Итак, сначала это были отвращение и страх, потом настала пора материнства; природа с ее неумолимыми требованиями и на этот раз предложила ей слишком жестокое испытание. Беременность протекала тяжело, с осложнениями, роды едва не стоили ей жизни, и в довершение всего – обескураживающее равнодушие к родившейся девочке. Ведь дочь была дитя не любви, а жертвоприношения, если позволишь мне так выразиться, чтобы еще раз напомнить о том, что ваш брак был для Майте жертвой. А может быть, и дитя стыда, если иметь в виду обуревавшие Майте желания, которые мне так трудно примирить с жившим в моем сознании образом девочки из Аренас.
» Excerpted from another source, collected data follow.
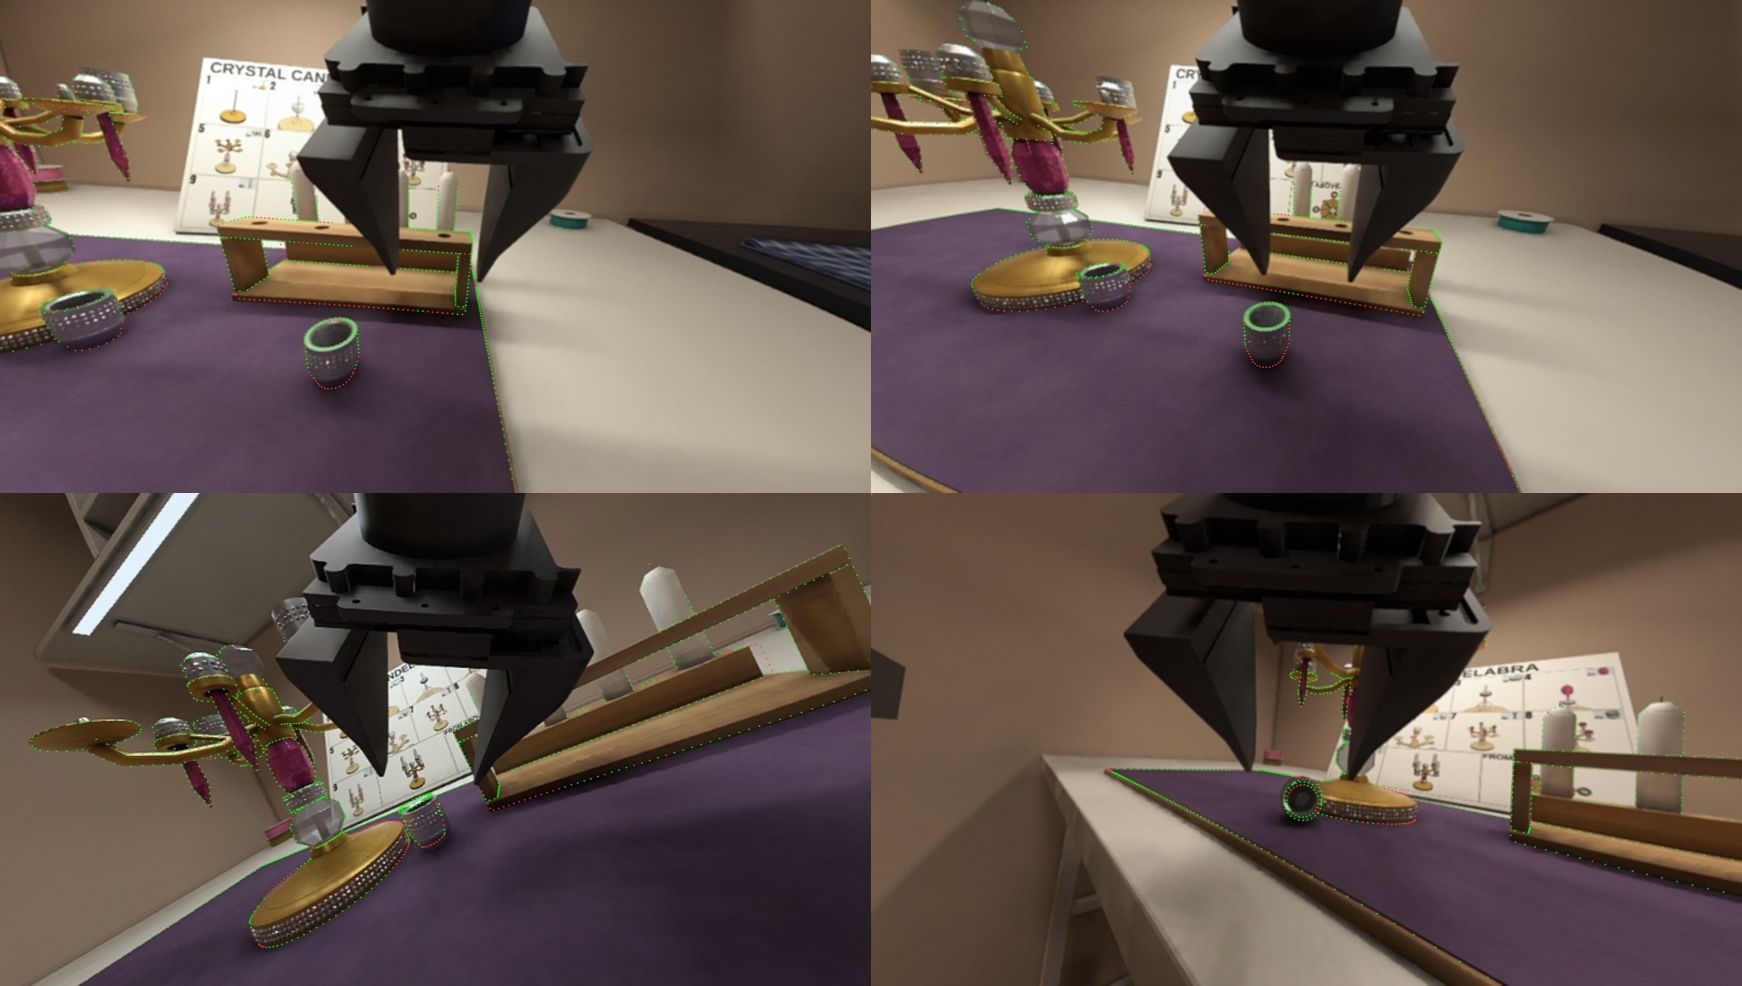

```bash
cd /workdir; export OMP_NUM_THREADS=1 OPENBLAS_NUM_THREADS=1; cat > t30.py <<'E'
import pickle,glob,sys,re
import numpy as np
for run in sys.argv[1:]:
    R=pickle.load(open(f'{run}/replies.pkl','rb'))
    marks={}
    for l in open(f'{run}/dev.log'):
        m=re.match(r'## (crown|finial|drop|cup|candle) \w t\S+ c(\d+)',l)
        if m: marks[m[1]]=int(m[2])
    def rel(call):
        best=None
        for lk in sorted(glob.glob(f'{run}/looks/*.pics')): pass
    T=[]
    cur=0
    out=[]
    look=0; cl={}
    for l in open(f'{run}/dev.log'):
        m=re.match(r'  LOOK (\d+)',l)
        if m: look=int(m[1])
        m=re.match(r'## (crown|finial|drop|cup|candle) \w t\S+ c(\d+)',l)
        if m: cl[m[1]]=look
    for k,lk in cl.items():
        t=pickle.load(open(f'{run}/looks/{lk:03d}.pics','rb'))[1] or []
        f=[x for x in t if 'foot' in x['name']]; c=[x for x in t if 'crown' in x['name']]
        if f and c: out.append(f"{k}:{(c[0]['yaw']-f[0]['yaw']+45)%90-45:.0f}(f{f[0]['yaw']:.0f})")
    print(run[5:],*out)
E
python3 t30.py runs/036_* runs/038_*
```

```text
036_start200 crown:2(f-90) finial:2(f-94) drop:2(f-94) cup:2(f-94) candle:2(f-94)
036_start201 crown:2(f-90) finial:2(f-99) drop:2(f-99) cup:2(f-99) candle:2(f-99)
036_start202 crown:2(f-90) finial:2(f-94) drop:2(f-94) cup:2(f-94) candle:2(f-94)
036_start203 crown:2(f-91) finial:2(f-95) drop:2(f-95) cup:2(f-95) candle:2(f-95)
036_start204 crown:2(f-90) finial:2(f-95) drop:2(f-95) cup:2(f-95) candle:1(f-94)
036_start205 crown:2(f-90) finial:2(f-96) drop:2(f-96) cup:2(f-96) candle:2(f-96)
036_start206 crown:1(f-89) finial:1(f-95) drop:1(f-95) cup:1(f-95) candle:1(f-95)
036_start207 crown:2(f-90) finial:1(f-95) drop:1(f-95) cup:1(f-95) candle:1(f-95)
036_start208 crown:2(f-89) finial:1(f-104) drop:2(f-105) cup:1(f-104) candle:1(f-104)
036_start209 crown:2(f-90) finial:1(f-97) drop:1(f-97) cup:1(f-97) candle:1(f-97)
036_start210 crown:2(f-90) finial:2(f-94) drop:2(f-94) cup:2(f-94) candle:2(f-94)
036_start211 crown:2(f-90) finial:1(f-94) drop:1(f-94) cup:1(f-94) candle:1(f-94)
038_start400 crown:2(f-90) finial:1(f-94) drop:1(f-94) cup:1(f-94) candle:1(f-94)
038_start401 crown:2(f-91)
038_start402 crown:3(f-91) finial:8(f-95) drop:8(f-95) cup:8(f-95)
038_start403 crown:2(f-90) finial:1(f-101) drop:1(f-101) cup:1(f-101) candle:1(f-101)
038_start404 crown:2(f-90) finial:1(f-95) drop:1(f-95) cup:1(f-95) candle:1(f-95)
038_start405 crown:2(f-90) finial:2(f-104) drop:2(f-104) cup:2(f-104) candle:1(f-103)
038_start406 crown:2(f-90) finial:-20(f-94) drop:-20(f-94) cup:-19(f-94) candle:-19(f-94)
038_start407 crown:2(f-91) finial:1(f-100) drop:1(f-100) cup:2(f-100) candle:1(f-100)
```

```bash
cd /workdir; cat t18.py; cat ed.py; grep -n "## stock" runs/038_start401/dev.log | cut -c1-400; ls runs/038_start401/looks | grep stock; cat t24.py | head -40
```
Бедная Карлота! Ты же знаешь, она росла без матери, вот откуда ее требовательность, деспотичность, вечная неудовлетворенность. Даже сейчас, при последнем прощании с матерью, она должна чувствовать себя главной, хотя Майте при жизни никогда не относилась к ней как к дочери, никогда не любила ее. Рождение Карлоты открыло для Майте второй круг ада, в который она начала опускаться после замужества. Портрет, написанный Франсиско Гойей во время ее беременности, – я заказал его, еще не догадываясь о величине постигшей ее катастрофы, – изображает Майте оцепеневшей во власти терзавшего ее тогда страха, от которого она тщетно пыталась освободиться, возвращаясь со мной к играм нашего детства. Мы тогда уже не жили постоянно в Аренас-де-Сан-Педро. Мне к тому времени исполнилось двадцать три года, и я уже стал архиепископом Толедским, а ей было двадцать, она готовилась подарить Князю мира его первого отпрыска, и в ней зрела трагедия.